"Which of your own futures would you like to visit?", asks the Spirit. "I got more than one?", Scrooge asks.
The Spirit waves his briefcase and Scrooge barely recognizes his future self. He’s gaunt and frantic — and pushing a wheelbarrow full of cash, as he watches his future self try to exchange this mountain of money for a can of dog food. But it’s no deal.
"You’re experiencing a moment of hyper inflation", Says the Spirit, "This has happened several times since the history of money. In fact, money just melts away like the illusion it always has been". "This is terrible!", Scrooge whimpers, "Spirit show me no more!".
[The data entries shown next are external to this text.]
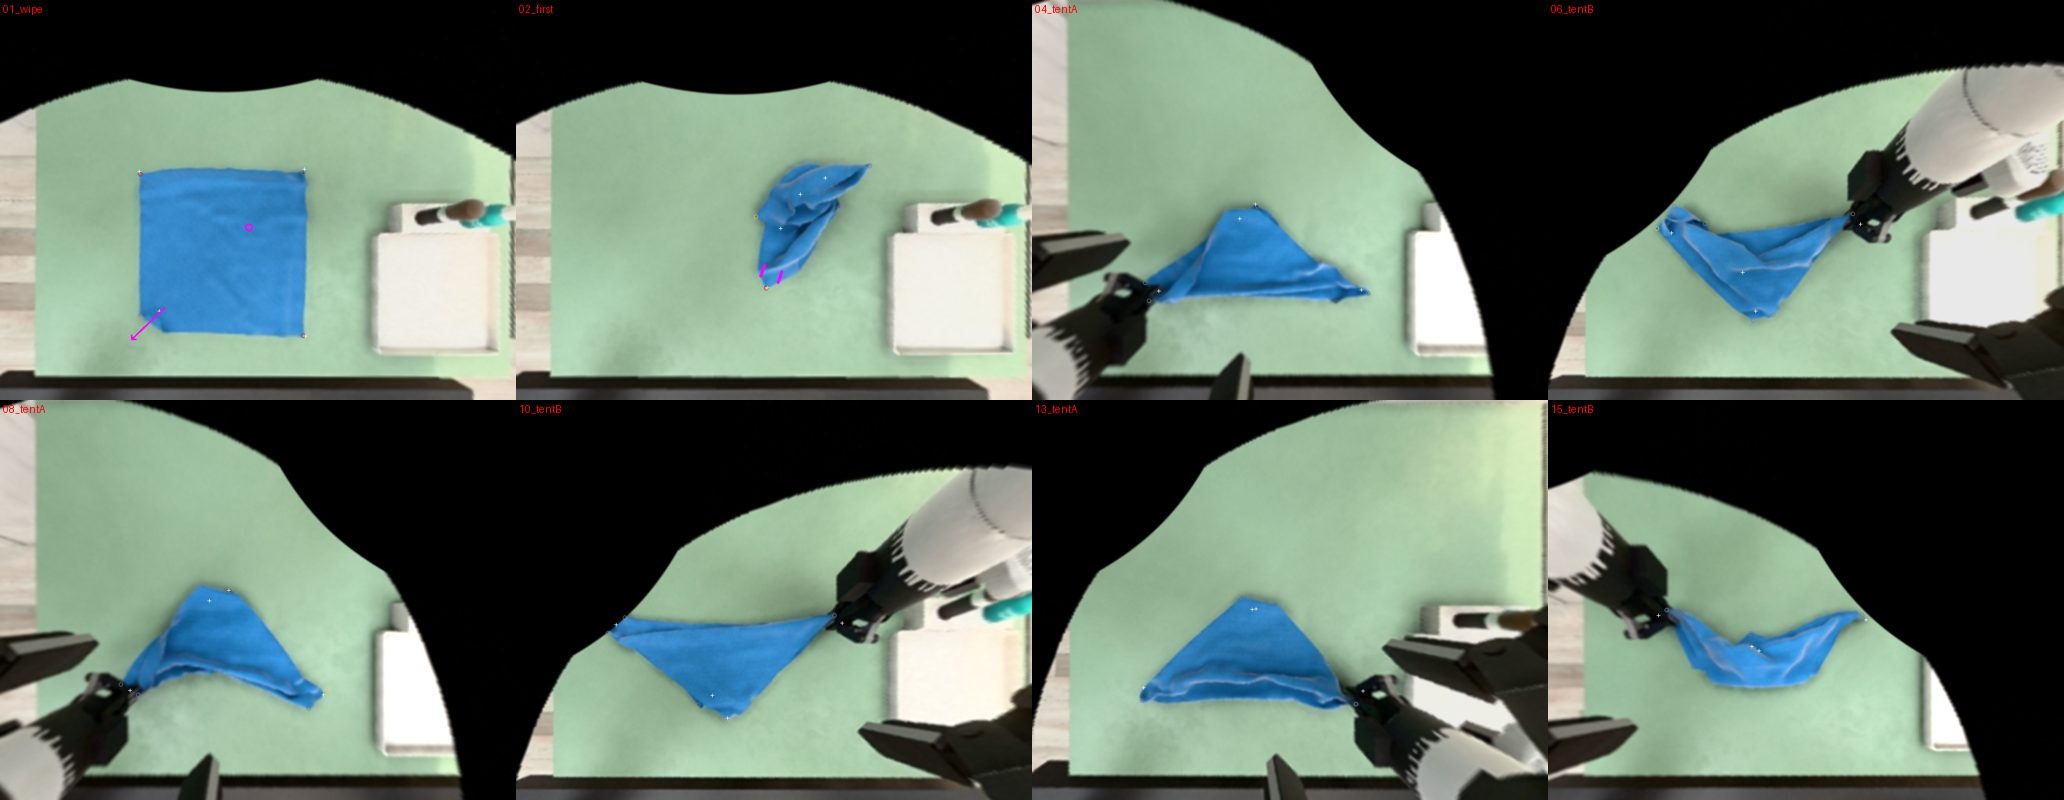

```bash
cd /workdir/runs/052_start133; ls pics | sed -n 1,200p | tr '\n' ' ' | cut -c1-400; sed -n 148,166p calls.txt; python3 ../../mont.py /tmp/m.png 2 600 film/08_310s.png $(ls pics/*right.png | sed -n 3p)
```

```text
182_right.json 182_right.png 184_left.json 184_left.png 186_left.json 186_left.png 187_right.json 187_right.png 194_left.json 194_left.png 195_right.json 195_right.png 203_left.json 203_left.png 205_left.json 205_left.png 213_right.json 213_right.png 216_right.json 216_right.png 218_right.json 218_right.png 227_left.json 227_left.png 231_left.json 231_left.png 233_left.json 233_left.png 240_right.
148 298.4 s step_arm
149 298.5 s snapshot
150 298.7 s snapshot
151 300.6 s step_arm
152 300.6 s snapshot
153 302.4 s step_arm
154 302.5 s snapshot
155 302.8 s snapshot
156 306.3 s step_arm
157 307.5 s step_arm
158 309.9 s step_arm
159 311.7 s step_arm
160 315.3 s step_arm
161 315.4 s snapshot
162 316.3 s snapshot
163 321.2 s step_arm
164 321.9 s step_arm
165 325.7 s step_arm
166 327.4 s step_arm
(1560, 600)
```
The Spirit waves his briefcase again and Scrooge finds himself in a cheerful bustling medium sized city. All the people are riding on bicycles or driving around in compressed air vehicles and using power from wave generation machines and from solar installations from on tops and sides of their buildings. There is scrooge himself looking very fit in a hemp suit. Signing several enormous checks for conservation organizations. Miraculous changes have been brought about through microeconomics, where by many amounts are lended at fair interest rates to very poor people and also through massive and voluntary debt cancelations on the part of rich nations.
"How probable is this future", asks Scrooge. "Not very probable", the Spirit admits, "…or not yet".
Scrooge clutches the Spirit’s arm which shrinks, collapses, and dwindles down into a bedpost, his own bedpost.
"What a dream!", he thinks, "but so far, only a dream. I have time to make amends".
In the non-fictional world in which you and I do something called existing and Scrooge does not. We been discussed various ways of looking at debt. Like all our financial arrangements, and like all our rules of moral conduct — in fact, like language itself — notions about debt form part of the elaborate imaginative construct that is human society, because it is a mental construct.
How we think about it changes how it works. Maybe its time for us to think about it differently. Maybe we need to count things and add things up and measure things in a different way. In fact, maybe we need to count and weigh and measure different things together. Is this likely to happen? My best offer is maybe.
Scrooge climbs out of his bed and goes to the window. ”There’s the world… its very beautiful what with the trees and sky and so forth. It use to look solid but now it appears fragile like a reflection on water, a breath of wind could ripple it and it could vanish. I don’t really own anything”, Scrooge thinks, “…not even my body, everything I have is only borrowed. I’m not really rich at all. I’m heavily in debt. How do I even begin to pay back what I owe. Where do should I start….”.